As of the 2011 census of India, Porbandar (City and urban outgrowth) had a population of 152,760. Males constituted 51.4% of the population and females 48.6%. Porbandar has an average literacy rate of 86.46%, higher than the national average of 74.04%: male literacy is 91.69%, and female literacy is 80.92%. In Porbandar, 9.11% of the population is under 6 years of age.

According to the 2011 census, the population of Porbander contracted 3.85% in 2011. i.e. the growth rate was negative. The sex ration of the city was 943 in 2011.

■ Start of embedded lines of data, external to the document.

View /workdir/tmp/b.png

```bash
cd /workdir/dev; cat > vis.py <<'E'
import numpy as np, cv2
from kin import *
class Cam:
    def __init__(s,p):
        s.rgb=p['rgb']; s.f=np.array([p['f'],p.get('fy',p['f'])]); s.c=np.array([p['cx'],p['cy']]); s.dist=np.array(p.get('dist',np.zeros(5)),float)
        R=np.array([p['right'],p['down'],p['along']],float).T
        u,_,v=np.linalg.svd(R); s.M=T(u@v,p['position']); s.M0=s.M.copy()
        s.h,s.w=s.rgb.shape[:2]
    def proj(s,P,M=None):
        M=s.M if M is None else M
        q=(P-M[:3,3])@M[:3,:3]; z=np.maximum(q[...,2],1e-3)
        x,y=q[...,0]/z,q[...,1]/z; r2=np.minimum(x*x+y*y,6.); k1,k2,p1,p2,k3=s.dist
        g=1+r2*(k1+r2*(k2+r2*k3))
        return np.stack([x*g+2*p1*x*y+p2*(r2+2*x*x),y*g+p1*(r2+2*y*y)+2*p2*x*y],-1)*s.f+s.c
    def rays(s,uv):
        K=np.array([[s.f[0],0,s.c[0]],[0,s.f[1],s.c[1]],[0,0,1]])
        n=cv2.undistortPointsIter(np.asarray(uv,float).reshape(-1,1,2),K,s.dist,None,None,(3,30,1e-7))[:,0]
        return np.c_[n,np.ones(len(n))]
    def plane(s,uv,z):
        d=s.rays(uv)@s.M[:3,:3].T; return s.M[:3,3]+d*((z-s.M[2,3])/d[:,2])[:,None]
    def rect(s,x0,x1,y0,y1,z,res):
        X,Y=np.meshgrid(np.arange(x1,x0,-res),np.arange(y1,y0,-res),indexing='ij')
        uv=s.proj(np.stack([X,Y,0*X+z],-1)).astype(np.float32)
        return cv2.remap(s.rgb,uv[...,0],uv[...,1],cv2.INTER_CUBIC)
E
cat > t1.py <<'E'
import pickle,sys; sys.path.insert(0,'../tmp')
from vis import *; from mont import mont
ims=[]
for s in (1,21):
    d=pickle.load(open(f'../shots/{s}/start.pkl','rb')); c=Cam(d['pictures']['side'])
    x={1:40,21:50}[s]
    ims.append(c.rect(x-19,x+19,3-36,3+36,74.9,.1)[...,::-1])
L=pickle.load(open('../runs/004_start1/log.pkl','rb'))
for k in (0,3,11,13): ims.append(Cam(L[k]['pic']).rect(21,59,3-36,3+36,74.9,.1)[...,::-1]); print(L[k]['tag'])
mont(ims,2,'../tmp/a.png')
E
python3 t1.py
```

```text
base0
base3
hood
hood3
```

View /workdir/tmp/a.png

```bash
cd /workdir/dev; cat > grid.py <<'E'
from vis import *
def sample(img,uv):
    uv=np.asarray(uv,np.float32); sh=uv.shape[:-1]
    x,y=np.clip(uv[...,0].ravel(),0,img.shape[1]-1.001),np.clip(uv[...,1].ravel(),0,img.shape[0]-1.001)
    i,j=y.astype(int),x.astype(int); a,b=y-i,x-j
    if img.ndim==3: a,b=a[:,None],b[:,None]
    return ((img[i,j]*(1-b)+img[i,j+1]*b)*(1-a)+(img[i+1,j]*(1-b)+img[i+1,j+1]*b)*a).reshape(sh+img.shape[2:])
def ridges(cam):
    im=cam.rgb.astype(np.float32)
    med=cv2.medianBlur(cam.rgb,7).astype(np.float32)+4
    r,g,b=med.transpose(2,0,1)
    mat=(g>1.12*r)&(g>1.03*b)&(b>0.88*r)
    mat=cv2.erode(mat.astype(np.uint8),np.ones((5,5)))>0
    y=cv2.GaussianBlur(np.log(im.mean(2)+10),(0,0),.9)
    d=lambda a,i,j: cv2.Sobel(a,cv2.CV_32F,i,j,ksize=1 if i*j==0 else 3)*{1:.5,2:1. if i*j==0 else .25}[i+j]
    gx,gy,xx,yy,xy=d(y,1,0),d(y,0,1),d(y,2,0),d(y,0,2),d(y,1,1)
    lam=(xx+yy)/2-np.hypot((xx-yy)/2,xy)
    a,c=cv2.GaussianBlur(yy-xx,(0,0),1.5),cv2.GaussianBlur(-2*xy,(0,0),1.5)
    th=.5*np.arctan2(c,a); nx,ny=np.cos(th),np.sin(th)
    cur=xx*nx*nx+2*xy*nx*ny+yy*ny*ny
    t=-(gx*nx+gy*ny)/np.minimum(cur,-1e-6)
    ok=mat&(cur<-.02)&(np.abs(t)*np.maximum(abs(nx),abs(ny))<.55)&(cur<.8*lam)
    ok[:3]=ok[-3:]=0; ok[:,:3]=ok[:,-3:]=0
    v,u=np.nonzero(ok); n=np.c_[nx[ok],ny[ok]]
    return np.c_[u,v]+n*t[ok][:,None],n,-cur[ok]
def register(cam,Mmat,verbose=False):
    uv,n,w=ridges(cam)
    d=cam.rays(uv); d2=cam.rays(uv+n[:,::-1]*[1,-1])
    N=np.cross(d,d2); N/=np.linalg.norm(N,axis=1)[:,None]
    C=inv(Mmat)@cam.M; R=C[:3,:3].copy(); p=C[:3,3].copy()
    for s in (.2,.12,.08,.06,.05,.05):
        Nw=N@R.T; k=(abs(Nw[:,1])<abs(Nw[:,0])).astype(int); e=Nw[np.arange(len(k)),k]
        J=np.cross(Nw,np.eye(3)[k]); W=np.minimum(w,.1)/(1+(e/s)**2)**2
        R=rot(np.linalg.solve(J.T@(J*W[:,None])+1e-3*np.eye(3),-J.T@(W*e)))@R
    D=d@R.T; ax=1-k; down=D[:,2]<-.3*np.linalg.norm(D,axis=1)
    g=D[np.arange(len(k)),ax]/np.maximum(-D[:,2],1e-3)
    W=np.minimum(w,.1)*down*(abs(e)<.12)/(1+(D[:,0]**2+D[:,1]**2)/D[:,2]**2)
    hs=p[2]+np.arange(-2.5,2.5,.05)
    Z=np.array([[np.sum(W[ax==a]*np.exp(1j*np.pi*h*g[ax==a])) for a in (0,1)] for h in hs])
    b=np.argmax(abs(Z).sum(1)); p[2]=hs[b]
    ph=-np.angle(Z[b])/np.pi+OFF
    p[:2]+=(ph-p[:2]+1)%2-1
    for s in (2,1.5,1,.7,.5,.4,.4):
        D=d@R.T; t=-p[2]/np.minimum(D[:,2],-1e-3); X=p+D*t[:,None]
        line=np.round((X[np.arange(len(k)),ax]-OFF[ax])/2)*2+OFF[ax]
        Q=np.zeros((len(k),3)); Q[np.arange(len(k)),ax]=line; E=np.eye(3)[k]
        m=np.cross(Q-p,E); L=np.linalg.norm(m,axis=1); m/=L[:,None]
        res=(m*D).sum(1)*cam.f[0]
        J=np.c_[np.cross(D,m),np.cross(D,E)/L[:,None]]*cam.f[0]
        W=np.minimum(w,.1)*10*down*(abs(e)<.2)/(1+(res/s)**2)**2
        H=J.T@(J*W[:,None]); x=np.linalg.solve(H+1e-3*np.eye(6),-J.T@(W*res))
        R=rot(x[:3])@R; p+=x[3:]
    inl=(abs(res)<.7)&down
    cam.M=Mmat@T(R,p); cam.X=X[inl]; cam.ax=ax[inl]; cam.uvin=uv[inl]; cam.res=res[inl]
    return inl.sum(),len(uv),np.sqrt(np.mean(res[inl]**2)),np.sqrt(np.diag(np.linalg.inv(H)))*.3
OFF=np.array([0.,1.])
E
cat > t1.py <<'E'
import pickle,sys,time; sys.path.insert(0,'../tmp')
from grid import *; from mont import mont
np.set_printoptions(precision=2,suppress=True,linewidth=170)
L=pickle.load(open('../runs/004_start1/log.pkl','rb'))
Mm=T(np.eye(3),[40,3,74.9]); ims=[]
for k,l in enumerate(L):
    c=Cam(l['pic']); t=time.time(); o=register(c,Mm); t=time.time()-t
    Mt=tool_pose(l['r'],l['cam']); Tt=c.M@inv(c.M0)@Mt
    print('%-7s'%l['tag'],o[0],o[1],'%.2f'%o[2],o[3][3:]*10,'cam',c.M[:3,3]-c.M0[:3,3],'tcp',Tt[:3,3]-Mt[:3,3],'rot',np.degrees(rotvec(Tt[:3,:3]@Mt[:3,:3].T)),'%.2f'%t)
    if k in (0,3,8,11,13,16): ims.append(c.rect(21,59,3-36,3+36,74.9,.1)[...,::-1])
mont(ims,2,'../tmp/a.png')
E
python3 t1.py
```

== Government and politics ==
Porbandar city is governed by Porbandar-Chhaya Municipal Corporation. The Municipal Corporation is responsible for supply of water to the city using Narmada as the main source of water supply. The Municipal Corporation supplies around 14 MLD everyday to the city. As per records available from 2008, the city had a coverage of 39% in terms of water supply connections though the coverage of distribution system was reported as 80%. As per another assessment in the year 2016, Porbandar ranked the lowest in terms the volume of water supplied per capita at 59 lpcd (liters per capita per day) as compared to Gandhinagar which ranked the highest at 245 lpcd. Municipal Corporation is also responsible for waste management in the city and generates about 66 tonnes per day of waste.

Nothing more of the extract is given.